Autant dire que FO et l’intersyndicale ont porté le sujet au menu du rendez-vous avec le ministère de l’Economie, prévu jeudi 25 juin en visio-conférence (le 3 juillet, ils rencontreront le ministère du Travail).
Outre les conditions du plan de restructuration, ils ont aussi dénoncé l’externalisation concomitante au Maroc d’une cinquantaine de postes issus de divers services (après-vente, saisie informatique, etc).

Et ils ont rappelé tous les soutiens publics dont le voyagiste bénéficie.
Notamment, pour l’année 2019, 10 millions d’euros, au titre du Crédit d’impôt pour la compétitivité et l’emploi (CICE). Par ailleurs, il bénéficie du chômage partiel jusqu’au 17 septembre.

Une crise sanitaire qui a bon dos

Si elle heurte par son ampleur, cette restructuration n’est pas une surprise, la filiale française de TUI étant structurellement déficitaire. Le voyagiste, qui invoque aujourd’hui une crise sans précédent contraignant les acteurs du tourisme à se réorganiser, envisageait de réduire ses effectifs bien avant la pandémie.
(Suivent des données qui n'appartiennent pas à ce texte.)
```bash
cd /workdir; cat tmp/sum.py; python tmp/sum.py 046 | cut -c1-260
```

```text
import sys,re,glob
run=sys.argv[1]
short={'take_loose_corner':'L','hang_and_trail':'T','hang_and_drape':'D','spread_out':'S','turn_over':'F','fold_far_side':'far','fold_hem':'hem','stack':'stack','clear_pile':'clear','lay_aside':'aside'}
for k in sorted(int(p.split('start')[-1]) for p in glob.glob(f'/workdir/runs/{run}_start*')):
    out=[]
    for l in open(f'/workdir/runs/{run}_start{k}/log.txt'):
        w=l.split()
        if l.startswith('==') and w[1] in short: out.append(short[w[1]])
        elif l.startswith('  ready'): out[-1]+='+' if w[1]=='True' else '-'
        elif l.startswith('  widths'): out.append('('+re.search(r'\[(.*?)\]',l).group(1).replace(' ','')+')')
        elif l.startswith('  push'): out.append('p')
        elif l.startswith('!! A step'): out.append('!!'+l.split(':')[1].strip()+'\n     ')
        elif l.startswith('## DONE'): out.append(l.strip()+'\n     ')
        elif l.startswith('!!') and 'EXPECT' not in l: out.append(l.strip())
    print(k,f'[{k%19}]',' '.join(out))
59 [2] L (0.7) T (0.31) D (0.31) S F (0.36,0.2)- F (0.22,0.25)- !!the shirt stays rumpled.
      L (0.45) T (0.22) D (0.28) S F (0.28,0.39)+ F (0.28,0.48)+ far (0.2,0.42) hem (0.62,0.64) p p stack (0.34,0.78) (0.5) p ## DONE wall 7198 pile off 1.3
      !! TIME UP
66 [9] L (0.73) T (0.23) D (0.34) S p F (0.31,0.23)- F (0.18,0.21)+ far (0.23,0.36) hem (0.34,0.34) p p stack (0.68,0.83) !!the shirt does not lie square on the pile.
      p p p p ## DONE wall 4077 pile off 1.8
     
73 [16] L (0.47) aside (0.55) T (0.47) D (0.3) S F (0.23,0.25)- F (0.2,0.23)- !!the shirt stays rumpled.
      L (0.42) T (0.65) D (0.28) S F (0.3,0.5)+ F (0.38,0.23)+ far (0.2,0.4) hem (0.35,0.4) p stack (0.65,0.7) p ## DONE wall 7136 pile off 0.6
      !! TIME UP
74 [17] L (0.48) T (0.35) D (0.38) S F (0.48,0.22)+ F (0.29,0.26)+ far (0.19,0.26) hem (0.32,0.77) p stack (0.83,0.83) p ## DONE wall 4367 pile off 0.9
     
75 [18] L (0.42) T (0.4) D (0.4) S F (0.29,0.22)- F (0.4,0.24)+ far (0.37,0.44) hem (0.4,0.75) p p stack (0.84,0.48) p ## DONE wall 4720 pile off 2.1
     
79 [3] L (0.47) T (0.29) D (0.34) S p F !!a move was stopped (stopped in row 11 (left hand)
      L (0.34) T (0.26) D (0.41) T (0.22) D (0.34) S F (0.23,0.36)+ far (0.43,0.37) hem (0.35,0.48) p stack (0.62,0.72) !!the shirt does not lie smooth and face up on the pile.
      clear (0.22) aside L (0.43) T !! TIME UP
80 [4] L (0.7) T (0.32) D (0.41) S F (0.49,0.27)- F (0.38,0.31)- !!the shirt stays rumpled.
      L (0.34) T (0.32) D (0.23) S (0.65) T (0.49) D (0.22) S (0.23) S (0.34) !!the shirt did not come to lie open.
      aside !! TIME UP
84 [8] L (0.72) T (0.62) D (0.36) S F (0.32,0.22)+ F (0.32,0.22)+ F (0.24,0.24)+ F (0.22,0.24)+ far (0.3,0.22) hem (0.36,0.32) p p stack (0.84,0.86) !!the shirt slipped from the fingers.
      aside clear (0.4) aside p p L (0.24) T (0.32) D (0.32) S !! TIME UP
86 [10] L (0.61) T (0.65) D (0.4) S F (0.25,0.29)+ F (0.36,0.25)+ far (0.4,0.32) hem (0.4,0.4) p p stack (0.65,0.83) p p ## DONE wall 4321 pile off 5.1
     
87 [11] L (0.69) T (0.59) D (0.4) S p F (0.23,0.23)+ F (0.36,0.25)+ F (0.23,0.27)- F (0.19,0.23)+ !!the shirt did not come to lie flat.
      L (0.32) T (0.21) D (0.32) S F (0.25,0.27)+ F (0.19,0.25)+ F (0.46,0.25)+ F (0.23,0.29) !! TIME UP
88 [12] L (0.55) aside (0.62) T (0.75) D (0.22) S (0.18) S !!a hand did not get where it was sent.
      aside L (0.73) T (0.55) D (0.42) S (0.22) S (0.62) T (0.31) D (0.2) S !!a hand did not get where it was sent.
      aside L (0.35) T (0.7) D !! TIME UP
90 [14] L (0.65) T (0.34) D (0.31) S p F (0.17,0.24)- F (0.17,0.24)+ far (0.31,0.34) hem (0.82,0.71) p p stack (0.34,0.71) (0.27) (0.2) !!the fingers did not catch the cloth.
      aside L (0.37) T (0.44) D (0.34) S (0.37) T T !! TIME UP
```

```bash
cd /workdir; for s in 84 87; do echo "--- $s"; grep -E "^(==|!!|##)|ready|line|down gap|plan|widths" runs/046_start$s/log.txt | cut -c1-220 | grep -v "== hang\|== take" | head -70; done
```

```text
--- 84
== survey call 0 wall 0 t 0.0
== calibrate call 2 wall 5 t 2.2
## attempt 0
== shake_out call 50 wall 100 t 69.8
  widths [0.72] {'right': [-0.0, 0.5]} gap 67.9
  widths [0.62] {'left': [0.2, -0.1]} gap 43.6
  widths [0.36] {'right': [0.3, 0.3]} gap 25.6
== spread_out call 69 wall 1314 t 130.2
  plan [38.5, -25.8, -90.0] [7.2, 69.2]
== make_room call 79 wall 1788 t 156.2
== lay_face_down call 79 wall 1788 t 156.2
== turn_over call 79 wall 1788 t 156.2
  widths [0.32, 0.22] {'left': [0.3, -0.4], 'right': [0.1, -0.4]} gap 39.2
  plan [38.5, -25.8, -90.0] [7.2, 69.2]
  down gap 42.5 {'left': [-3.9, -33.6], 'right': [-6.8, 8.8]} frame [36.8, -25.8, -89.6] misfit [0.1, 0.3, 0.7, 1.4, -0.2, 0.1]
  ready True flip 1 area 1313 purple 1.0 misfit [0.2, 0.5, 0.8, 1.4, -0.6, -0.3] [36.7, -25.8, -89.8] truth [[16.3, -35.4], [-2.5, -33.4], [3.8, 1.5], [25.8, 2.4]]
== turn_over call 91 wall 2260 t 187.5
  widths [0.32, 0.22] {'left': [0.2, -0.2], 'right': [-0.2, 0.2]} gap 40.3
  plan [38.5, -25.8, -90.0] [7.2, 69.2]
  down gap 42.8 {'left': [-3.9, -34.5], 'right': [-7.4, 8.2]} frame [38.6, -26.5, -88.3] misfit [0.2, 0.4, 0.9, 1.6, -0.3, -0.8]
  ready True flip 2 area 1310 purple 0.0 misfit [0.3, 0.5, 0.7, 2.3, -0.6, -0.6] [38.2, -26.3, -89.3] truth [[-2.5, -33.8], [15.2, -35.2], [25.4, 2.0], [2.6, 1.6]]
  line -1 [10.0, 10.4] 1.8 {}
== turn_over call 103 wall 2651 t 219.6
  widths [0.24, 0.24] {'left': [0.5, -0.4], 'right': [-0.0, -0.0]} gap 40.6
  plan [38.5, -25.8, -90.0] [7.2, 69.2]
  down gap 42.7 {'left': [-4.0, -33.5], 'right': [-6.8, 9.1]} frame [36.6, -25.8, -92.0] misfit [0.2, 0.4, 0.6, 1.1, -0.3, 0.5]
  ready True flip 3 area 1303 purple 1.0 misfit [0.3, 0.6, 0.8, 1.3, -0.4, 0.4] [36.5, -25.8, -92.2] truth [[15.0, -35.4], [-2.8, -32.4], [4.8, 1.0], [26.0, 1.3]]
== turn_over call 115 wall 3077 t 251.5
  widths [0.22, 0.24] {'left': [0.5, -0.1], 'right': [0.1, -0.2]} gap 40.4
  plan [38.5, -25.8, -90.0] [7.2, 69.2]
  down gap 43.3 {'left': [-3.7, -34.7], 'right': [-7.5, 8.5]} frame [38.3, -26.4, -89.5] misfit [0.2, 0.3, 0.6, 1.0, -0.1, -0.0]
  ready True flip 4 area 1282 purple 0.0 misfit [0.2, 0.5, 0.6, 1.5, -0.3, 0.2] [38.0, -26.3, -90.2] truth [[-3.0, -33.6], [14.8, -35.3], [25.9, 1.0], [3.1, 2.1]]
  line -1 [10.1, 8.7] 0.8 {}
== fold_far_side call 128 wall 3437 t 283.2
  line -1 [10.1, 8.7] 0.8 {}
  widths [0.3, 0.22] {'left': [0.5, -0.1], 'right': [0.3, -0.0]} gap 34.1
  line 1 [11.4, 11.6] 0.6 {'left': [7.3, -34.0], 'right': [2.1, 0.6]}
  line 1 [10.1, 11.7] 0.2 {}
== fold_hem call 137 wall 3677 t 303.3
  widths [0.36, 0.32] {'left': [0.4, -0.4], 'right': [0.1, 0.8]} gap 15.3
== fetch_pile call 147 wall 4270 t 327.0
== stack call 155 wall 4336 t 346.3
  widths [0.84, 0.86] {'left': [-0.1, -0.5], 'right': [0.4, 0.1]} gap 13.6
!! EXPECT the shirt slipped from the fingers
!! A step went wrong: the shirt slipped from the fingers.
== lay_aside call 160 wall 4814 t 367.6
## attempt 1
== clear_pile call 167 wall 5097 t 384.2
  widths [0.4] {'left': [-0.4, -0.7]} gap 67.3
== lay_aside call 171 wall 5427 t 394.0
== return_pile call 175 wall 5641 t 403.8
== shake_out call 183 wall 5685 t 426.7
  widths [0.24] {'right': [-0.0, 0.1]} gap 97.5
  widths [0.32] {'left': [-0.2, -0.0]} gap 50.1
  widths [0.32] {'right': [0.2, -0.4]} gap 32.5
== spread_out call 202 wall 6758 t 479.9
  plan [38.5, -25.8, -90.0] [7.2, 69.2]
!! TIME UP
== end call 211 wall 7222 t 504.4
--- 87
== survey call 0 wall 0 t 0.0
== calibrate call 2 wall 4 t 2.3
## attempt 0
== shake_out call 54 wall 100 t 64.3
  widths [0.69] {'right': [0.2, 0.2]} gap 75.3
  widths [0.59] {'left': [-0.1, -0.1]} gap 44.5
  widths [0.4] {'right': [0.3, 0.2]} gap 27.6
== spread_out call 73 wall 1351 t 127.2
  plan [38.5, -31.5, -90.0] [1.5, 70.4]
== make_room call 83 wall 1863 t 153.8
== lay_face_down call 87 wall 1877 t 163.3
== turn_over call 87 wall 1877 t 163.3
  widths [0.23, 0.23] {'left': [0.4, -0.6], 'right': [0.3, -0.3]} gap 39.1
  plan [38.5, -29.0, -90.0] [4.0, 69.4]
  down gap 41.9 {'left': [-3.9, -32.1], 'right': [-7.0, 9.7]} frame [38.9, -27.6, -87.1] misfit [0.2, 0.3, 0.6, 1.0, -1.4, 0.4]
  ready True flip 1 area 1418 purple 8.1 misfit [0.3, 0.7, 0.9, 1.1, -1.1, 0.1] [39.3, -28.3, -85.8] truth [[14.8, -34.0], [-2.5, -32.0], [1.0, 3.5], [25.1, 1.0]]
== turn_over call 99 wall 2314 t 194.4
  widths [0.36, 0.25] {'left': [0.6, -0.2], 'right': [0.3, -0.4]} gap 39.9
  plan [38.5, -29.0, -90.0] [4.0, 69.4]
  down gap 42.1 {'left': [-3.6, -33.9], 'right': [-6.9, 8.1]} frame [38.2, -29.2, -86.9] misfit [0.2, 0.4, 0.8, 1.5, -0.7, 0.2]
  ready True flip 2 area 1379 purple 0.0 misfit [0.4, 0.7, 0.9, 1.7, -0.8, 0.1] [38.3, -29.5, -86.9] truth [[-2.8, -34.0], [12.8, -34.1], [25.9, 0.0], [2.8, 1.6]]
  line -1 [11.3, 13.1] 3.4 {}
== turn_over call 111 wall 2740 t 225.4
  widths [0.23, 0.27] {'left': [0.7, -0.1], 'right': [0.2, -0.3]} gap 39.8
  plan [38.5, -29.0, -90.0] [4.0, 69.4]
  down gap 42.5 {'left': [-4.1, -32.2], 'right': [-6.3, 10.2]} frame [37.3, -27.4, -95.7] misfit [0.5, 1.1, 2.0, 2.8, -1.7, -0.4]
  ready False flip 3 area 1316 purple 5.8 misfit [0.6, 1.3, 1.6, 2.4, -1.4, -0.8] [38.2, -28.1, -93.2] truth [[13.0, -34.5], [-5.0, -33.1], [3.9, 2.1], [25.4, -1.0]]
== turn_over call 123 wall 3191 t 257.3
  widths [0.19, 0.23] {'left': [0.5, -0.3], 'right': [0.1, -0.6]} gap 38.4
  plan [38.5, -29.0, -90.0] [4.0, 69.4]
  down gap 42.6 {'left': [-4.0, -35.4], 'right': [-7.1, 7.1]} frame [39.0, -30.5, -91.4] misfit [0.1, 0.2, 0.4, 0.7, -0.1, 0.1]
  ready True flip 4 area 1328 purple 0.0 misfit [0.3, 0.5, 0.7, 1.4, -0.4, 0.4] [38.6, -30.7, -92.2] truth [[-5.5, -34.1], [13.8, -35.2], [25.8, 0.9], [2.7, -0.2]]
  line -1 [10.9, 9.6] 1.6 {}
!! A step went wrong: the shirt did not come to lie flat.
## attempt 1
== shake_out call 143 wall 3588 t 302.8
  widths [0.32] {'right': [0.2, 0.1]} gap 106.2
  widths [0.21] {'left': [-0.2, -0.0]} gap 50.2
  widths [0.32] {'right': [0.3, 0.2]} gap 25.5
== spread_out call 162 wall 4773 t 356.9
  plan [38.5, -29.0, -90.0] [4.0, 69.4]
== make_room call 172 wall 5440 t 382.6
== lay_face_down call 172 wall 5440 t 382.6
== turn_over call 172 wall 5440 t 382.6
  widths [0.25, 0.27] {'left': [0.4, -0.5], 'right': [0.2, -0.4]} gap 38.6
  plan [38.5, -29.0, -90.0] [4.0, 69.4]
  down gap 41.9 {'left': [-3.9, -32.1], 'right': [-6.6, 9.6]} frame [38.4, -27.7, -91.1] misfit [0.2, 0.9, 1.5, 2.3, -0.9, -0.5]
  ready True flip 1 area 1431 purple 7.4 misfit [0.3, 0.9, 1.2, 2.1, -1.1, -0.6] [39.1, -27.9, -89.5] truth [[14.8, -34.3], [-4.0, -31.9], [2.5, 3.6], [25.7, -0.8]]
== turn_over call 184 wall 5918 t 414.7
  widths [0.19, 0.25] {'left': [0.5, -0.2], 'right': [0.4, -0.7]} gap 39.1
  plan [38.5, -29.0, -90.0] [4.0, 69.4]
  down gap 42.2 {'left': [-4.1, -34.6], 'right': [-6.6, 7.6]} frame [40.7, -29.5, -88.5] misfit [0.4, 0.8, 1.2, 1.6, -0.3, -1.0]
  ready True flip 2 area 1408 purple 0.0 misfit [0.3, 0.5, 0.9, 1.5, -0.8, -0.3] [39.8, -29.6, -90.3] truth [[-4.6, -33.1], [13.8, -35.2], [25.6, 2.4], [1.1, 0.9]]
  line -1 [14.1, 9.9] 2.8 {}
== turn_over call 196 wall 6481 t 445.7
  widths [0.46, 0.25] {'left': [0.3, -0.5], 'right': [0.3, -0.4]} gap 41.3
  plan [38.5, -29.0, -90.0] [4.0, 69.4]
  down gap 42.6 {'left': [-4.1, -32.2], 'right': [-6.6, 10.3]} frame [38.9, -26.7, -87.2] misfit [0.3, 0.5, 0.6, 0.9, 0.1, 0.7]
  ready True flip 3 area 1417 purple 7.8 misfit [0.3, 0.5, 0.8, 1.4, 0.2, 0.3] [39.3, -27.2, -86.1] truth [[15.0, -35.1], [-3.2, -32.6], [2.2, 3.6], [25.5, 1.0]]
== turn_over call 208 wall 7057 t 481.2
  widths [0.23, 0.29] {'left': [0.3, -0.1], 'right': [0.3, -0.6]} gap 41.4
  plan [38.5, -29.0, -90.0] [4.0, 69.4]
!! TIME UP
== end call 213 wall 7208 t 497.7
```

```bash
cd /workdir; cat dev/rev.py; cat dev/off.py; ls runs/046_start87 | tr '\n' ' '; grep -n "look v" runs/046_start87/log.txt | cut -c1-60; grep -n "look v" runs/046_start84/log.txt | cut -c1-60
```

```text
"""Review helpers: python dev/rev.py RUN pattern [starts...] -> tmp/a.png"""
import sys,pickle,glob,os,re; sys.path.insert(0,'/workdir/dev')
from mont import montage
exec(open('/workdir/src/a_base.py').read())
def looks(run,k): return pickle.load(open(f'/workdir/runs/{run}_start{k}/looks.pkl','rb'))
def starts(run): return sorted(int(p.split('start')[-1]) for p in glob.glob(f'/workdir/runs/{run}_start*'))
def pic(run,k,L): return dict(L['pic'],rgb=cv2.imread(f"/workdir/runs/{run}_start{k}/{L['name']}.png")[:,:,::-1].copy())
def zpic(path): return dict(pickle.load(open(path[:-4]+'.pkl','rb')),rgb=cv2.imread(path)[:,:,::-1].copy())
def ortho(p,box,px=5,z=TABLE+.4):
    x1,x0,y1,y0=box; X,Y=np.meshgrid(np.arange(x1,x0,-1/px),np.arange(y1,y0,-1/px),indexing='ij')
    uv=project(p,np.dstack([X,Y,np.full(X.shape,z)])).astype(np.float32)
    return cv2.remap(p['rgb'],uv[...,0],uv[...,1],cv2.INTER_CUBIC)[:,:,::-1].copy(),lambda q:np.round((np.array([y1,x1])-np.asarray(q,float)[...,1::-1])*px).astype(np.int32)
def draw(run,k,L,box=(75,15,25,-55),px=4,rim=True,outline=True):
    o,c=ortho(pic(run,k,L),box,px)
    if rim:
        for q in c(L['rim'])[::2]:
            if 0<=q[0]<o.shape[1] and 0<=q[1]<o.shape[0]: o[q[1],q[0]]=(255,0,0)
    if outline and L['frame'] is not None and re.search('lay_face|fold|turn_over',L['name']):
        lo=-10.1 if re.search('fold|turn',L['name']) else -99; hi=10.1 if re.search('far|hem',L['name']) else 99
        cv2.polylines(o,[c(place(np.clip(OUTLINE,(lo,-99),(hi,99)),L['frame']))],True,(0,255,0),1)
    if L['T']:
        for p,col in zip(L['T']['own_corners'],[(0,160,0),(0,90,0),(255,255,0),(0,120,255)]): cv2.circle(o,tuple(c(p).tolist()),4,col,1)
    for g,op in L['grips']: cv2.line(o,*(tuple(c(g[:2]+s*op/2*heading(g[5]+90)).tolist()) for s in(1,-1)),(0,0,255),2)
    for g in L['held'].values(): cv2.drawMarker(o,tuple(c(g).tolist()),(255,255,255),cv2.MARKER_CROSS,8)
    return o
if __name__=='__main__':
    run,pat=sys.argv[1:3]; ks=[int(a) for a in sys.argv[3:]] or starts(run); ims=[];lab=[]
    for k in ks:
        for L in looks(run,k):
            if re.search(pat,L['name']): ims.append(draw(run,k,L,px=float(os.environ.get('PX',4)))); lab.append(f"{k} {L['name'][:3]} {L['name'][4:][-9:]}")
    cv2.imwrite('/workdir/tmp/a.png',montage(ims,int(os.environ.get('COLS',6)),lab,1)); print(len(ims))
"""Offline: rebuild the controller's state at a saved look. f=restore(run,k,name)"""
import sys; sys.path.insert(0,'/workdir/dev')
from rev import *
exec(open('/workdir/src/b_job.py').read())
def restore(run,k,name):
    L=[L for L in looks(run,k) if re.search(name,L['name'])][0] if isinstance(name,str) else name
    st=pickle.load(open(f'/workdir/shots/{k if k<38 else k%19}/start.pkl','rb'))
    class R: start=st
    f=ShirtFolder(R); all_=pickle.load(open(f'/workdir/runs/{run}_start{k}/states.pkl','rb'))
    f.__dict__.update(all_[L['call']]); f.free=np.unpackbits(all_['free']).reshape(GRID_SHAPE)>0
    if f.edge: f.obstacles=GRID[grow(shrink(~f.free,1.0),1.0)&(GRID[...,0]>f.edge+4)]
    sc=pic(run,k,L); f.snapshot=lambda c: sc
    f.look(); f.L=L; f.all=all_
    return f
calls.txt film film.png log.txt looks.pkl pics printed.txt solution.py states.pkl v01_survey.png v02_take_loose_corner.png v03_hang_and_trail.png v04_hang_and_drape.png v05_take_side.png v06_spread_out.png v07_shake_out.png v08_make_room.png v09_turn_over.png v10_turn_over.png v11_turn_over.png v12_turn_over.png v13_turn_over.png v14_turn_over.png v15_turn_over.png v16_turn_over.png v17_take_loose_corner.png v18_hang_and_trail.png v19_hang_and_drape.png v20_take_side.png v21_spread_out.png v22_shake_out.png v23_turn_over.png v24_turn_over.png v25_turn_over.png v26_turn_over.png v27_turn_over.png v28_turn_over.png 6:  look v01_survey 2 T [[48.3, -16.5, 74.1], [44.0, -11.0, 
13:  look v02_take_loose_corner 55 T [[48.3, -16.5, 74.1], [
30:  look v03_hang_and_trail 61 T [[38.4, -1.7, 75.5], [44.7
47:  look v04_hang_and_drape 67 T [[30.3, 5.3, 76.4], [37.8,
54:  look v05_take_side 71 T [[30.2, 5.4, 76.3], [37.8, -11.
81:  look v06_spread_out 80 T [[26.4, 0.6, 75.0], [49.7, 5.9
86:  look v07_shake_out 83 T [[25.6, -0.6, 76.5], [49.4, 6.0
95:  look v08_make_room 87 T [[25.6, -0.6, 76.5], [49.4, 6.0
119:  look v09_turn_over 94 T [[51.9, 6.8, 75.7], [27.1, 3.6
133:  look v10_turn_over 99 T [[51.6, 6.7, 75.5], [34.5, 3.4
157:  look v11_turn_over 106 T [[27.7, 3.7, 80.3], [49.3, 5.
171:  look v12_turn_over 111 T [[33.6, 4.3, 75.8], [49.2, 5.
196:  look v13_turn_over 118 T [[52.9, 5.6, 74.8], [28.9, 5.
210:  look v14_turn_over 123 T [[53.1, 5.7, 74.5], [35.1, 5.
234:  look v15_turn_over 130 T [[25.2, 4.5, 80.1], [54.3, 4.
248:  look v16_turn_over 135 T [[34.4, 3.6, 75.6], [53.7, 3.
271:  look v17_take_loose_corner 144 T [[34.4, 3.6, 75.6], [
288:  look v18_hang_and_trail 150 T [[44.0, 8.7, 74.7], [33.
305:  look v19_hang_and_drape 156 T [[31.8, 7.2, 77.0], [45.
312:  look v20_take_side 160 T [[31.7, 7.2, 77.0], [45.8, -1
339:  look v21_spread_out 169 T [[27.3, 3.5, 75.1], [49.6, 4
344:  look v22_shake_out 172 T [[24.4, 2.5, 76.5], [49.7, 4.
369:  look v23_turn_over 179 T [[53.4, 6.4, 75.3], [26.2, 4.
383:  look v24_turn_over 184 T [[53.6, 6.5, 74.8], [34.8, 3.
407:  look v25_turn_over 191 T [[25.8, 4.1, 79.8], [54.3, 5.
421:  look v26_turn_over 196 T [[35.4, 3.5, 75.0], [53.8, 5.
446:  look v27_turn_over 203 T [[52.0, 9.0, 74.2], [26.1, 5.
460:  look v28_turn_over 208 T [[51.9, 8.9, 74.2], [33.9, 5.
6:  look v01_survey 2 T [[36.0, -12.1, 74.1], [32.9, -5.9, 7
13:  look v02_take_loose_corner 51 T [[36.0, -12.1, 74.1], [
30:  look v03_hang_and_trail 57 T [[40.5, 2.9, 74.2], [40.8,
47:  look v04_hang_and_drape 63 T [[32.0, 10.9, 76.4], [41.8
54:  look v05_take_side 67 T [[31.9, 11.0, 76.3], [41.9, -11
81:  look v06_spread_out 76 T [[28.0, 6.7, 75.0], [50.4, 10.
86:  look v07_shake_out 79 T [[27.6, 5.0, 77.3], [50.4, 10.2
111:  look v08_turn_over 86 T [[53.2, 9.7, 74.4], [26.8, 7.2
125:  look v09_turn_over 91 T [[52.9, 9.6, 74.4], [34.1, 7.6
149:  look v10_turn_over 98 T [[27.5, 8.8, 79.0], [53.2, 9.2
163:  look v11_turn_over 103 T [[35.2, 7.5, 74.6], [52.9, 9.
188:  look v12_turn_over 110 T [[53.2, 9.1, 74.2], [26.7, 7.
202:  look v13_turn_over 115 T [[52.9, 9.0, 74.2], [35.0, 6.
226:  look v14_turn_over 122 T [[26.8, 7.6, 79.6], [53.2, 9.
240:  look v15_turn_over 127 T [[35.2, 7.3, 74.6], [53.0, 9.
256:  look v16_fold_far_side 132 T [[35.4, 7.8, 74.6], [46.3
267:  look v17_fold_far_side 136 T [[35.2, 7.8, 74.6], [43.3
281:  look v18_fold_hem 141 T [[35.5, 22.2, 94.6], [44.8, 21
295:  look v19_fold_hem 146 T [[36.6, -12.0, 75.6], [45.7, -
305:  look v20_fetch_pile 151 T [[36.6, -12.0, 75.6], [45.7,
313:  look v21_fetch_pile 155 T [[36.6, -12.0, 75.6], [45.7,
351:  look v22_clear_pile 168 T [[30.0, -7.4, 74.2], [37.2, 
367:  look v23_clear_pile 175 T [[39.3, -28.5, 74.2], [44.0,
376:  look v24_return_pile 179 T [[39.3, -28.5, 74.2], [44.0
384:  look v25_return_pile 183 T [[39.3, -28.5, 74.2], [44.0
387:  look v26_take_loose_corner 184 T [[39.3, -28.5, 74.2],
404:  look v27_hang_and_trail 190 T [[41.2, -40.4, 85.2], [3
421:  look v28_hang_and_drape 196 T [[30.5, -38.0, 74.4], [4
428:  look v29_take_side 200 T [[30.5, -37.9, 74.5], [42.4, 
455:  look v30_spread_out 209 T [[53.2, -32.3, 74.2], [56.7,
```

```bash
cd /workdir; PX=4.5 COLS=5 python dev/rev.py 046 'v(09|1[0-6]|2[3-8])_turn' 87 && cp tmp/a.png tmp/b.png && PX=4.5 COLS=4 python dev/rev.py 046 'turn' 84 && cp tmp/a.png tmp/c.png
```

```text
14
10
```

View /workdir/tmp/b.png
En déficit en 2018 et en 2019 (respectivement de 99 millions d’euros et de 115 millions d’euros), il a été contraint de recourir à deux augmentations de capital (37 millions d’euros, puis 254 millions d’euros) pour apurer ses comptes.

Dans ce contexte, la vaste restructuration annoncée en mai du groupe allemand TUI (la maison-mère) laissait présager le pire. Malgré un prêt garanti à hauteur de 1,8 milliards d’euros par l’État allemand, le numéro un mondial du tourisme a décidé, pour réduire ses coûts de 30%, de supprimer plus de 10% de ses effectifs dans le monde (8.000 sur 70.000). A l’époque, il n’avait pas précisé quelle filiale serait la plus touchée.

1900 licenciements en huit ans

C’est désormais chose faite. On s’attendait à un plan social dur, surtout vu la situation financière de l’entreprise, mais pas à une annonce de cette ampleur, renchérit Jorge Partida.

Elle constitue une énième réorganisation pour les anciens de l’ex-groupe Nouvelles Frontières, dont TUI (ex-conglomérat Preussag) a pris le contrôle en 2000. Et le…. cinquième plan social depuis 2012. Au total, en huit ans, TUI France aura licencié près de 1.900 salariés, ce dernier plan social compris.